Anton Scott (pictured), head of sales at Dawsongroup Finance, added: “We’ve had an impressive financial performance in June as more businesses get back on their feet and wish to invest in their business, but with little impact on cash flow. We can thank the easing of lockdown for this investment. More businesses understand the benefit of investing in their fleet right now and they’re coming to us to source and finance the assets, as some lenders are refusing finance full-stop, even for those who haven’t taken payment breaks.”
Established in 1935, Dawsongroup is a group of companies predominantly specialising in commercial asset rental across a broad range of sectors, customer sizes and operational types.
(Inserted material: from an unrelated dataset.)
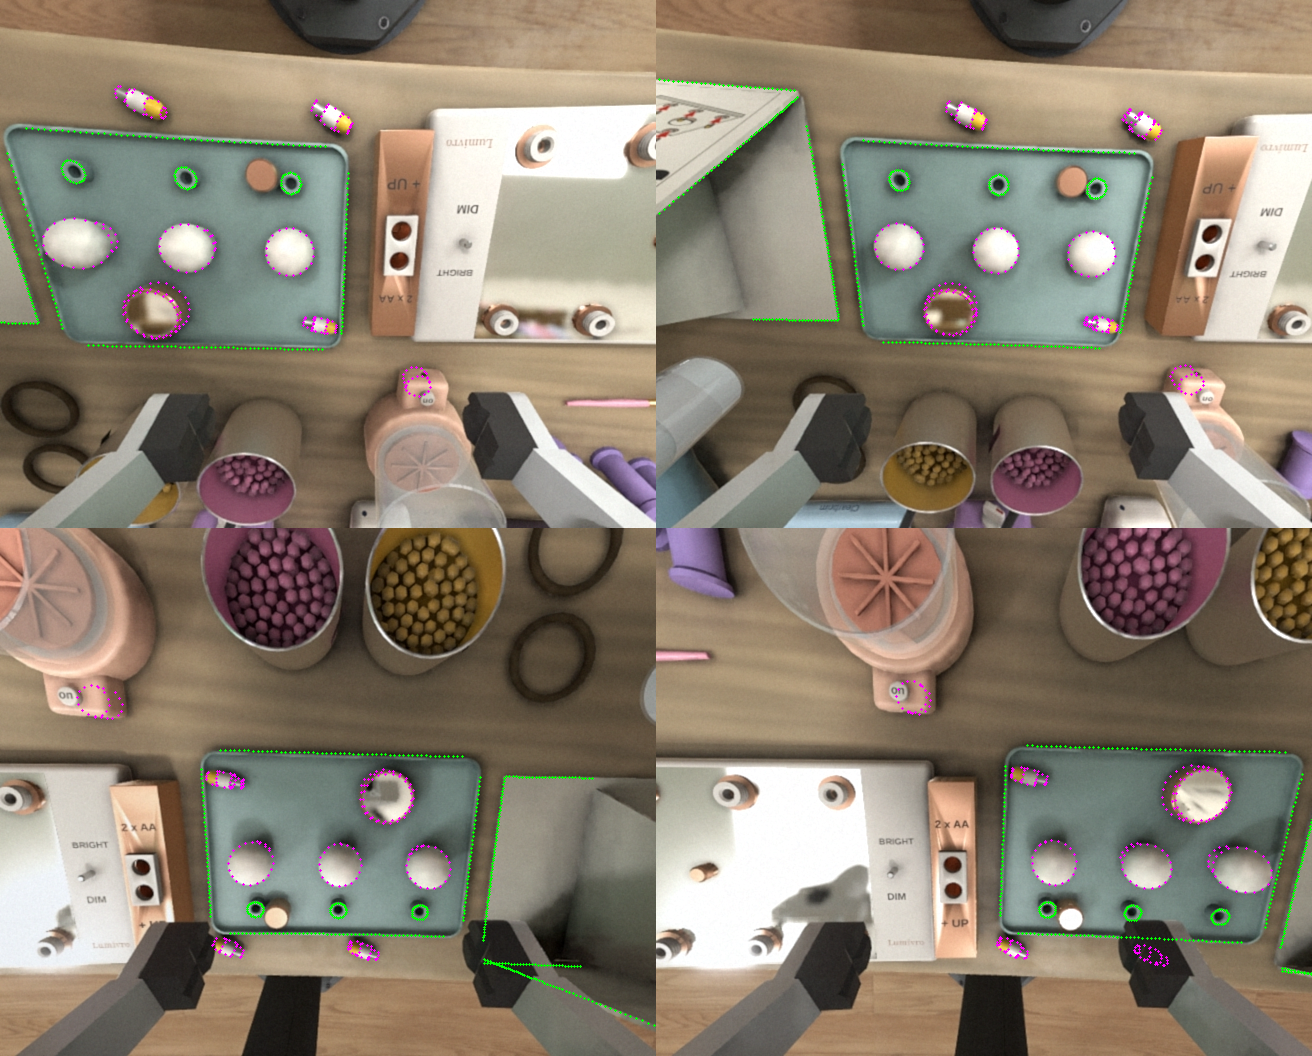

The group’s finance arm – Dawsongroup Finance – delivers long- and short-term asset finance strategies from both large businesses and SMEs.
This trend goes directly against the FCA’s guidance that was announced alongside the payment holidays in April 2020, which expressly detailed how payment holidays must not be registered negatively by lenders.
Clarifying lenders’ position, Adrian Dally, head of motor finance at the FLA, said: “Lenders take a broad range of information into account as part of the loan application process, in the interests of responsible lending. This will include how customers have managed the repayments on other credit commitments. If customers have taken a payment deferral, they should talk to any future lender about this, so the circumstances can be considered alongside all the other information.”